The steam driven pumps are built with either single or compound steam cylinders, fitted with new and improved valve gear, and with their arrangement of fly-wheels, insures smooth running, making full strokes free from vibration.

Fig. 361.—See page [70].


AIR COMPRESSORS.

Compressed air is air compressed by mechanical force into a state of more or less increased density. The power obtained from the expansion of greatly compressed air in a cylinder, on being set free is used in many applications as a substitute for steam or other force as in operating drills, shop tools and engines which are driven by the elastic force of compressed air.

A compressor is a machine usually driven by steam by which air is compressed in a receiver so that its expansion may be utilized as a source of power at distances where an ordinary engine could not be conveniently used.

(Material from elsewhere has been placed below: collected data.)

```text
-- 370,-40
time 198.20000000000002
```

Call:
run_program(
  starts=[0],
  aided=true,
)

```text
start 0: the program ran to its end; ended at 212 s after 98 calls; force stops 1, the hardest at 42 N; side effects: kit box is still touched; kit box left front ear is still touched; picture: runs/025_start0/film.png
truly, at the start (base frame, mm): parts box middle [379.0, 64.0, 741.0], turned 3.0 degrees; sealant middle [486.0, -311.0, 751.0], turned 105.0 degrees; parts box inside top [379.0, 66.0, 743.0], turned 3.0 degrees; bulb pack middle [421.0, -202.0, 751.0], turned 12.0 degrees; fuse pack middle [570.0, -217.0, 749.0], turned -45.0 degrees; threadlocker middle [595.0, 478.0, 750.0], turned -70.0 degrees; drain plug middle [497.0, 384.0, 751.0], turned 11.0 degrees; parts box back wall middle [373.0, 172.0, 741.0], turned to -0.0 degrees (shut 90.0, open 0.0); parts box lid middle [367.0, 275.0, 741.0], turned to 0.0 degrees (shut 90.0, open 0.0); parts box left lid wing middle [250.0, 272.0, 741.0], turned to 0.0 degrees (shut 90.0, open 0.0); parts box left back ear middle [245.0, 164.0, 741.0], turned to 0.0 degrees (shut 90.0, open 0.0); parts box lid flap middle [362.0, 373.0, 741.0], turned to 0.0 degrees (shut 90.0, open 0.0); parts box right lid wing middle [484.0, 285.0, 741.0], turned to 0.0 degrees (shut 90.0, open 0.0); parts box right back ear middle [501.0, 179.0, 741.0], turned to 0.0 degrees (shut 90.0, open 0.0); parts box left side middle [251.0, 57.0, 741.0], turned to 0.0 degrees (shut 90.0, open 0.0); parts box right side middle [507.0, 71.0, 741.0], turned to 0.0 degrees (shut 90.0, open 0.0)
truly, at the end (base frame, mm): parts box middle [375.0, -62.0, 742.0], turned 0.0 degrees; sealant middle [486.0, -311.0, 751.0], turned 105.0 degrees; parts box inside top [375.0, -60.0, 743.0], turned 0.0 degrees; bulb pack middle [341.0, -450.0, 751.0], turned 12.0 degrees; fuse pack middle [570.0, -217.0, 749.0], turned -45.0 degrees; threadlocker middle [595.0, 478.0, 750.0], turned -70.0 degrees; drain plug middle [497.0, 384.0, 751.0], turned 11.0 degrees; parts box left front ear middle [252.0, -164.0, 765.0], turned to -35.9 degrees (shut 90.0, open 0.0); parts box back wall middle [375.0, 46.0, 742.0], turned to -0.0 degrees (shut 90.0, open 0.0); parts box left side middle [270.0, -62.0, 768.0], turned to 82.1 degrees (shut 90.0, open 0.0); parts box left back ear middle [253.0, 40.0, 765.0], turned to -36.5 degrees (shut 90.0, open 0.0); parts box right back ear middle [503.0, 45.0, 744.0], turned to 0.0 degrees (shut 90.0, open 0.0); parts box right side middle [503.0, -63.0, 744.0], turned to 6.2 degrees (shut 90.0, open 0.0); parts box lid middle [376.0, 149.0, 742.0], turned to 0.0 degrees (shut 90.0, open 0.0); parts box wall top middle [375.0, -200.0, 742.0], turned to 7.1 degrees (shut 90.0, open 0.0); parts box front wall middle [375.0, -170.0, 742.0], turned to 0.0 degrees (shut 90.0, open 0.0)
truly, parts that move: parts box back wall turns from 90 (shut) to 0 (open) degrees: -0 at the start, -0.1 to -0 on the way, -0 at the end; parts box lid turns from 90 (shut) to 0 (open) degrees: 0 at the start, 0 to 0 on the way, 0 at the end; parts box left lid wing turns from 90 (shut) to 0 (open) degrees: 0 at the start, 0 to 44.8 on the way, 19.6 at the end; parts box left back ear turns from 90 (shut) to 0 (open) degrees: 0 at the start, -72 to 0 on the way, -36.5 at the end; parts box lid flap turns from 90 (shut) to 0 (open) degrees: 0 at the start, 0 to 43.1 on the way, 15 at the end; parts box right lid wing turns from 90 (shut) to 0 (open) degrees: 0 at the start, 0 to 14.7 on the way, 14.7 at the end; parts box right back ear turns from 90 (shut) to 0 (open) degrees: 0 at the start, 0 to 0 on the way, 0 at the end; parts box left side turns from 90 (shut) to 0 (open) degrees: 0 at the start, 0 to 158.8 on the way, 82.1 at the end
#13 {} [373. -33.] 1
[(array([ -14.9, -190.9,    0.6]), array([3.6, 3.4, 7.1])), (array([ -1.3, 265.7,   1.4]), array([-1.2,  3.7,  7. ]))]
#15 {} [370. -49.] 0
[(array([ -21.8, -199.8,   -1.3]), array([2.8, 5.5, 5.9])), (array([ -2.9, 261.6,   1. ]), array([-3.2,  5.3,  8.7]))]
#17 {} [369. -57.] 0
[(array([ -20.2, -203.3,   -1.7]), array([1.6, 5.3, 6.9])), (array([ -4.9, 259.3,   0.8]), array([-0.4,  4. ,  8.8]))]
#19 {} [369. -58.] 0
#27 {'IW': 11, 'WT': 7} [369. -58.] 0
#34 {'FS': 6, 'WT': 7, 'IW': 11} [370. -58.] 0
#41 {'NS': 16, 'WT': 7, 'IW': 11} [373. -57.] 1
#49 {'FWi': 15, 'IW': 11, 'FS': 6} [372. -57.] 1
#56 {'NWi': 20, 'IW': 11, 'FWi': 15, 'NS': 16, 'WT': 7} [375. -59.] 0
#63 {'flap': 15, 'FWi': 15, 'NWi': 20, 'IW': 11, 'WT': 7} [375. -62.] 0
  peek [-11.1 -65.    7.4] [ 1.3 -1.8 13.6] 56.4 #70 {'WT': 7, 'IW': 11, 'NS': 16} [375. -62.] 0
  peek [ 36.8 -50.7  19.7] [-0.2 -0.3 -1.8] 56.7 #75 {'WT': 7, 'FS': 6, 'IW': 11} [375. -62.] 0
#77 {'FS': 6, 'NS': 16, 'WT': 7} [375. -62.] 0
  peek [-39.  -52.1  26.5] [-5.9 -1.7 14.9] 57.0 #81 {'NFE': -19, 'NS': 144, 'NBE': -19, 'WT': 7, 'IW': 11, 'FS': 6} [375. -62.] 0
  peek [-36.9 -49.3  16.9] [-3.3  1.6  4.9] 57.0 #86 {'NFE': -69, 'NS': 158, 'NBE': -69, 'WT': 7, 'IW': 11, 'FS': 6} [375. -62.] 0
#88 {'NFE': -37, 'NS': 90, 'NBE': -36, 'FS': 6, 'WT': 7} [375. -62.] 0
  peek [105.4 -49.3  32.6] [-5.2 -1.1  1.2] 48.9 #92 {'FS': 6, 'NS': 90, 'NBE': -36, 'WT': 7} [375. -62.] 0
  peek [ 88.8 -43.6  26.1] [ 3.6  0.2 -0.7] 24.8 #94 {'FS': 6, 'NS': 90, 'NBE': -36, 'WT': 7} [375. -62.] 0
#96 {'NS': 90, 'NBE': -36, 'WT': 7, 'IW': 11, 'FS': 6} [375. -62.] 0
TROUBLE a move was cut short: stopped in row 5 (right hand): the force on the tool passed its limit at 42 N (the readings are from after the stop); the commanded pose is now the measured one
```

The compressor proper comprises two sets of valves, usually designed to be opened automatically by excess of pressure under them and to be closed by gravity or by the action of springs when the pressures become equal. The inlet valves open just after the piston commences its stroke, when the expansion of the compressed air remaining in the cylinder behind the piston has lowered the pressure above the valves. They close at the end of the intake stroke, just as the piston comes to rest. The outlet valve lifts during the compression stroke, at about the time the rising pressure in the cylinder becomes equal to that in the outlet passage above the valves; and they close when the flow of air ceases as the piston completes its stroke.